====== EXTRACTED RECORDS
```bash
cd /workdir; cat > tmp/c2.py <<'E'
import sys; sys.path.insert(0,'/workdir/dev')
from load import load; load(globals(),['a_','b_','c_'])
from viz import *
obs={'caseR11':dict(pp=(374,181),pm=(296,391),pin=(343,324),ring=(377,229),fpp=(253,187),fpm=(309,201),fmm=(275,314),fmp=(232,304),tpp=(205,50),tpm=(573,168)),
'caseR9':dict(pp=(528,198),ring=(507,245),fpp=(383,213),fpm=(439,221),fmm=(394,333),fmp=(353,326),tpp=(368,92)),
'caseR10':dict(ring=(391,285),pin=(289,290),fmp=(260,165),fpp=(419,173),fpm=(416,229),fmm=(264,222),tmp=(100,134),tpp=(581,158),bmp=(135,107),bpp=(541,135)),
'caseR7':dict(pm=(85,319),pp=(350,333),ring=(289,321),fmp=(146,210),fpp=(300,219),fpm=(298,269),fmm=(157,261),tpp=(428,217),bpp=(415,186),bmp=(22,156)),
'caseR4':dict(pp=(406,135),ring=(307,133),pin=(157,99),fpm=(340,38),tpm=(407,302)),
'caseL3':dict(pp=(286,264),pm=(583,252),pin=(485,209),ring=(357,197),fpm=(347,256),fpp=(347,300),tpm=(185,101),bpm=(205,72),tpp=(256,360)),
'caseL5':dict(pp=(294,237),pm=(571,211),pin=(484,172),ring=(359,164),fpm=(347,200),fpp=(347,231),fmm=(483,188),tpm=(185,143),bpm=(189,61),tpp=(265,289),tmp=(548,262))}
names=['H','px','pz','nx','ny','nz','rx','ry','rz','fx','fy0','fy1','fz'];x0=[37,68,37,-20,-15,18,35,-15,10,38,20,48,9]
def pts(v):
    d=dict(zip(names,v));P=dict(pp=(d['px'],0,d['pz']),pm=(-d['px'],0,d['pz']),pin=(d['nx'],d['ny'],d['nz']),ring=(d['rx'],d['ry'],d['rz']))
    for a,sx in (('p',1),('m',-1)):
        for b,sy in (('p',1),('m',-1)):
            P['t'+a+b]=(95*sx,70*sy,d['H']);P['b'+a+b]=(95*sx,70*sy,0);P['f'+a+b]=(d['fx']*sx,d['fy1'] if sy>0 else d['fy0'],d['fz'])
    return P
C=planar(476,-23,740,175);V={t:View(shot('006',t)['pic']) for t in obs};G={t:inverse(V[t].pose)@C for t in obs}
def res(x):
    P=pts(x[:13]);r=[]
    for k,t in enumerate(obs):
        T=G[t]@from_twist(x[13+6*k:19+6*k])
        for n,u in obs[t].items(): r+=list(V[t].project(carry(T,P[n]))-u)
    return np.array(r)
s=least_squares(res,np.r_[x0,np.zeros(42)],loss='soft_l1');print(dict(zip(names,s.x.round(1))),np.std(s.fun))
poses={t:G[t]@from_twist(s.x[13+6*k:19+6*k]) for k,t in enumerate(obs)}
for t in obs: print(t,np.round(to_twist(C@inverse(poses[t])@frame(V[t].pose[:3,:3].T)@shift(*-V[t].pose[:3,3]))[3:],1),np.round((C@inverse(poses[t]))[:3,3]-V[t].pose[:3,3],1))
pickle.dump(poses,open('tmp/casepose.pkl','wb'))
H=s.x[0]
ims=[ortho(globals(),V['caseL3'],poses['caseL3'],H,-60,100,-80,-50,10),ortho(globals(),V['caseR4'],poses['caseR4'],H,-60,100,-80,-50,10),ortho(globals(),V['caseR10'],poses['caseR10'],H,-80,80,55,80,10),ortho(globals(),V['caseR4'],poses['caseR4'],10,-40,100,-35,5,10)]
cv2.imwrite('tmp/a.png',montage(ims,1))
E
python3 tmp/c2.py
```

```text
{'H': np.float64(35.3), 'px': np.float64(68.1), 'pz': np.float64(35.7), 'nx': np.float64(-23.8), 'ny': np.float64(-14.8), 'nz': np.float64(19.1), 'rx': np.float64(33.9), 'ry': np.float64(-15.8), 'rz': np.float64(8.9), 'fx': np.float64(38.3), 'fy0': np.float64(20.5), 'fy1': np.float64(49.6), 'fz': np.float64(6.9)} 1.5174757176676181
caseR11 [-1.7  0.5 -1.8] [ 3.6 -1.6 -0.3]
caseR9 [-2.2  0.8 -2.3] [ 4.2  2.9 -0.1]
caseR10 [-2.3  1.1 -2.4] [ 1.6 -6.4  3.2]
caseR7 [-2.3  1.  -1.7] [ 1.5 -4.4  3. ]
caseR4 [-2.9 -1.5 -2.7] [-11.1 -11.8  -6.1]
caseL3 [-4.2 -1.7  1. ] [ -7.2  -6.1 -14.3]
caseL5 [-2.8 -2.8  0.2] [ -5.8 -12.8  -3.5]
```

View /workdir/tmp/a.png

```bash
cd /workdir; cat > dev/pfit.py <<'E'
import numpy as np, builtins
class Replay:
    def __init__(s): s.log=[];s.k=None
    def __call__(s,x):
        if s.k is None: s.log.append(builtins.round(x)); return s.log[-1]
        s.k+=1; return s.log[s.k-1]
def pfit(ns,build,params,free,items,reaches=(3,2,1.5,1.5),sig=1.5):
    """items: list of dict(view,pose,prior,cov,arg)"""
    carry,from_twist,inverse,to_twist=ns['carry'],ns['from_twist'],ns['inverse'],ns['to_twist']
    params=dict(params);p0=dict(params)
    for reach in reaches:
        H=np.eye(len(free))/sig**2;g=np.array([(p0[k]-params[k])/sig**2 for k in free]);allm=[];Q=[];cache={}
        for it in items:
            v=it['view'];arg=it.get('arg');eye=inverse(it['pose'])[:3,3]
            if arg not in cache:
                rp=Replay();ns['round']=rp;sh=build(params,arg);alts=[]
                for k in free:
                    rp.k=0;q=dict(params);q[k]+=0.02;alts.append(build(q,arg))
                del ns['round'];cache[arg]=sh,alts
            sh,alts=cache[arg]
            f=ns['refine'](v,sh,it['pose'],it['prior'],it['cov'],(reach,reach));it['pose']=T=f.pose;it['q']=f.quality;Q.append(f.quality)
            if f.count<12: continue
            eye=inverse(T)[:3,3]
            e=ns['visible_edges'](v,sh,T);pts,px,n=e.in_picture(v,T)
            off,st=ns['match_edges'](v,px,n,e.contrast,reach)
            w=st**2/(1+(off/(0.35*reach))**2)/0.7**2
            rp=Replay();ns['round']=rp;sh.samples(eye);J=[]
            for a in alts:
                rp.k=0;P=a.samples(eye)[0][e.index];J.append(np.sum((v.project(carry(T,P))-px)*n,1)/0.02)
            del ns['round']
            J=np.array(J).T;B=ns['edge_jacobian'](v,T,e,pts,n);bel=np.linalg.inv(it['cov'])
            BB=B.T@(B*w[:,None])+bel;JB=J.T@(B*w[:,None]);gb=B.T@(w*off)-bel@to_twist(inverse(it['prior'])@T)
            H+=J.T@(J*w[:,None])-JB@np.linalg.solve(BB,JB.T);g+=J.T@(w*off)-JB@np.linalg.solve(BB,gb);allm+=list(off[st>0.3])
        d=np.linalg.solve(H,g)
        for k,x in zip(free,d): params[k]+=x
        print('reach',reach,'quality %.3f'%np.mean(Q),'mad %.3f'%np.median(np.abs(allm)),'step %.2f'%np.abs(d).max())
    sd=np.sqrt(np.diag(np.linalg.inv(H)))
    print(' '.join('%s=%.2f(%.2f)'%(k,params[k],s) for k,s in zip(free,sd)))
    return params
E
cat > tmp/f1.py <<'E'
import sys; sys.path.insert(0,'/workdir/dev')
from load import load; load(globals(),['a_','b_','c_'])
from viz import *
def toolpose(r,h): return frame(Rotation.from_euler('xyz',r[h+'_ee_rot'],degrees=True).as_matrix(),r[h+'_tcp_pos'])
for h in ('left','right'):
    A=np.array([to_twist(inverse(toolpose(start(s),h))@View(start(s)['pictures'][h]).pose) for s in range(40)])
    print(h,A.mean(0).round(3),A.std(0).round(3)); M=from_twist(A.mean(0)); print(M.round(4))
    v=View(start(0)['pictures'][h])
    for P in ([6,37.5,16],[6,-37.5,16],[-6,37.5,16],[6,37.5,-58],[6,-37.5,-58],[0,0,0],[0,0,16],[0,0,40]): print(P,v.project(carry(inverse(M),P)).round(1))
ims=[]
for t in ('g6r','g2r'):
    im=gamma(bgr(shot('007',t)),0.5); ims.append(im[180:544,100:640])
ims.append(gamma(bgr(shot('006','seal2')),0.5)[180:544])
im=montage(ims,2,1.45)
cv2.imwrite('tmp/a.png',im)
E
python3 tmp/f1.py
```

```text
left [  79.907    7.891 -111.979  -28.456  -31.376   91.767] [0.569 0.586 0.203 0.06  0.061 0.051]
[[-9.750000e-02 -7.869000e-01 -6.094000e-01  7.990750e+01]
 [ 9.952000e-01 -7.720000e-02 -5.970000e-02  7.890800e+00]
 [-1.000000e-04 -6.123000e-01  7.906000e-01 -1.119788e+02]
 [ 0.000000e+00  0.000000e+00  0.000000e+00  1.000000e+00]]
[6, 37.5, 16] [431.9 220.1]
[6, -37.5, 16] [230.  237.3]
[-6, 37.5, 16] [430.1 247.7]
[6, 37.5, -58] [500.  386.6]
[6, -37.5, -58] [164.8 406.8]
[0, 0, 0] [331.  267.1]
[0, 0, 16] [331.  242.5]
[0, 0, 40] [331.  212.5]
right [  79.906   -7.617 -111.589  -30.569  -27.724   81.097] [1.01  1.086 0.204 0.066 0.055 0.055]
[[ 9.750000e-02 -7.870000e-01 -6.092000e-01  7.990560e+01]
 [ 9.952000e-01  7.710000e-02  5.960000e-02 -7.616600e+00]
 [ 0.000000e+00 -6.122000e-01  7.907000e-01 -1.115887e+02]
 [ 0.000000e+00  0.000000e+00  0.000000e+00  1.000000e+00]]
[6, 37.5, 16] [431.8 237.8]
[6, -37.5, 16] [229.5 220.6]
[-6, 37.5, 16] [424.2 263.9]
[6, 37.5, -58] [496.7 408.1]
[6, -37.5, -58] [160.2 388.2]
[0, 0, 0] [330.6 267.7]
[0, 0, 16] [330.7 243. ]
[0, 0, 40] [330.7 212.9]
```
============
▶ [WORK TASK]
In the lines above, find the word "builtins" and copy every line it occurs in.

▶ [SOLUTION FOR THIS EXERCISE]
import numpy as np, builtins
        if s.k is None: s.log.append(builtins.round(x)); return s.log[-1]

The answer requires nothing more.